Cristo, risorgendo dai morti, ci ha liberato dall’ultimo nemico e, per renderci certi della nostra personale resurrezione, ce ne ha dato la caparra con l’assunzione al cielo di Sua Madre. Nella terra dell’umana esistenza è posto il seme della novità. Le opere e i giorni dell’uomo non sono più avvelenati dal terrore della morte, “abisso orrido, immenso, ov’ei precipitando il tutto oblia”.[7] Possiamo, ragionevolmente, “correre il rischio della speranza”, come diceva Bernanos, perché certi del destino buono che attende i Suoi figli e l’intera creazione (cfr. Rm 8,20ss). Possiamo vivere gli affetti nella prospettiva del “per sempre”, costruire una famiglia, mettere al mondo dei figli ed aiutarli a diventare uomini; possiamo  affrontare il lavoro, lo strumento fondamentale di edificazione della nostra civiltà, e spenderci nell’azione sociale o l’azione politica, con tenace, indomabile gratuità.

Il Magnificat, l’inno di esultanza che esplode dal cuore della Vergine Maria, ci parla dell’azione di Dio in favore della sua persona e di tutto il popolo. «Grandi cose ha fatto in me l’Onnipotente e Santo è il suo nome: di generazione in generazione la sua misericordia per quelli che lo temono. … Ha soccorso Israele, suo servo, ricordandosi della sua misericordia» (Lc 1,49-50.54).
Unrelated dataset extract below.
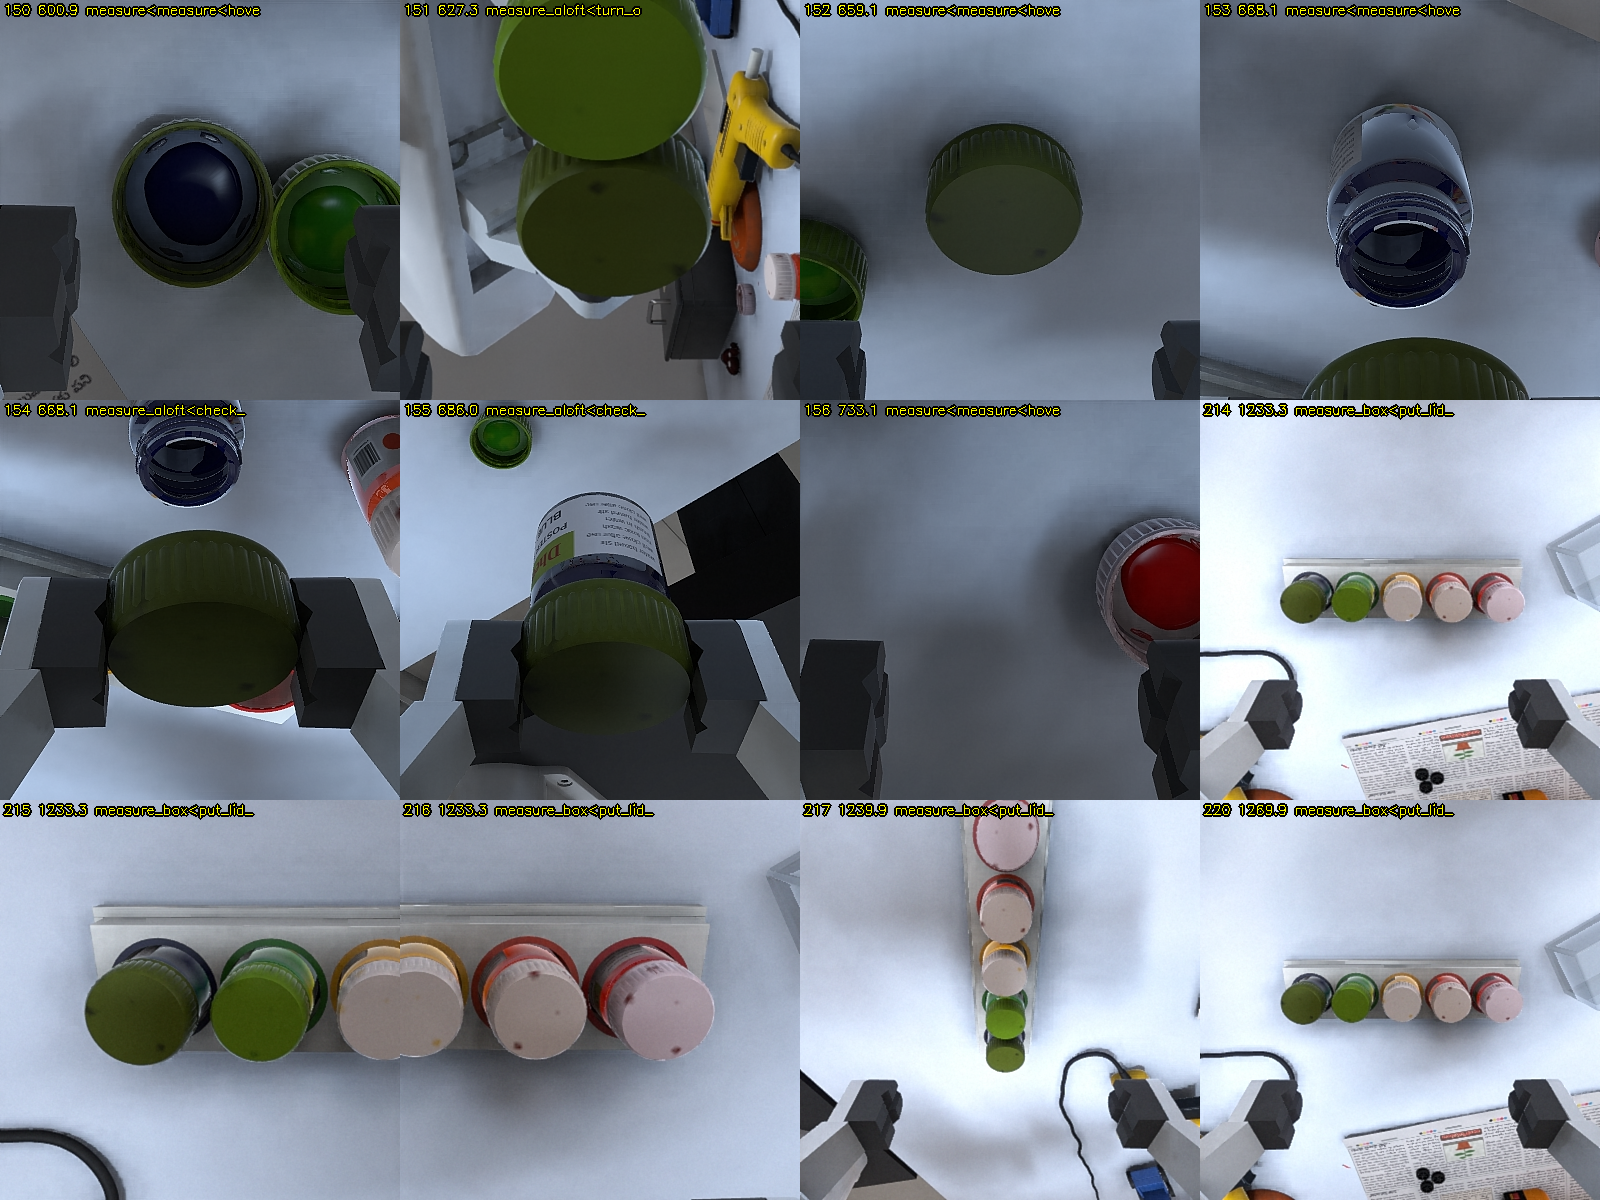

Anche il compito che il mistero dell’Assunzione ci domanda è, nello stesso tempo, per ciascuno di noi e per tutto il nostro popolo. A partire da quanti, a tutti i livelli, hanno responsabilità ecclesiali, politiche e civili. Sul piano personale domanda la pratica della fede, della speranza e della carità oltre che della prudenza, della giustizia, della fortezza e della temperanza. Virtù da esercitare sempre nel quadro imperituro dei Dieci Comandamenti. E sul piano sociale ci chiede una forte “amicizia civile”. Dobbiamo apprezzare di più il valore concreto del vivere insieme. Proprio perché diversi (e destinati ad esserlo sempre più) dobbiamo perseguire un reciproco riconoscimento tesi a costruire una società civile solidale e rispettosa di tutti, sicura ma aperta.

In questo senso la festa dell’Assunta si fa criterio non solo per il fedele cristiano, ma per qualunque cittadino, in modo particolare per quanti hanno la responsabilità del buon governo. Persino chi non ha fede o chi non la pratica più può imparare dalla Vergine Assunta. Ad una condizione: che, con la Chiesa, riesca in qualche modo a far sua questa antichissima invocazione: “O Vergine commuovi con la tua preghiera Colui che è nato da Dio e purifica dal peccato[8].


[1] Germano di Costantinopoli, Hom. In Assumpt, n° 1824-1826.

[2] Jacopone da Todi, Lauda LXIV, in Le laude, Firenze 1989, p. 218.

[3] Cfr CCC, n°996.

[4] Cfr Giovanni Paolo II, Uomo e donna lo creò. Catechesi sull’amore umano, Roma 1985.

[5]Cfr. Romano il Melode, dal I e II inno del Natale in Testi Mariani del Primo Millennio, vol. I, ed Città Nuova.

[6] L’espressione è ancora di L. Giussani in L’attrattiva Gesù, Milano 1999, p 29.

[7] G. Leopardi, Canto notturno di una pastore errante dell’Asia, vv 35-36.

[8] È l’iscrizione che circonda la lunetta con il mosaico della Vergine orante, posta sopra la porta d’ingresso della Basilica dell’Assunta (sec. XI) a Torcello.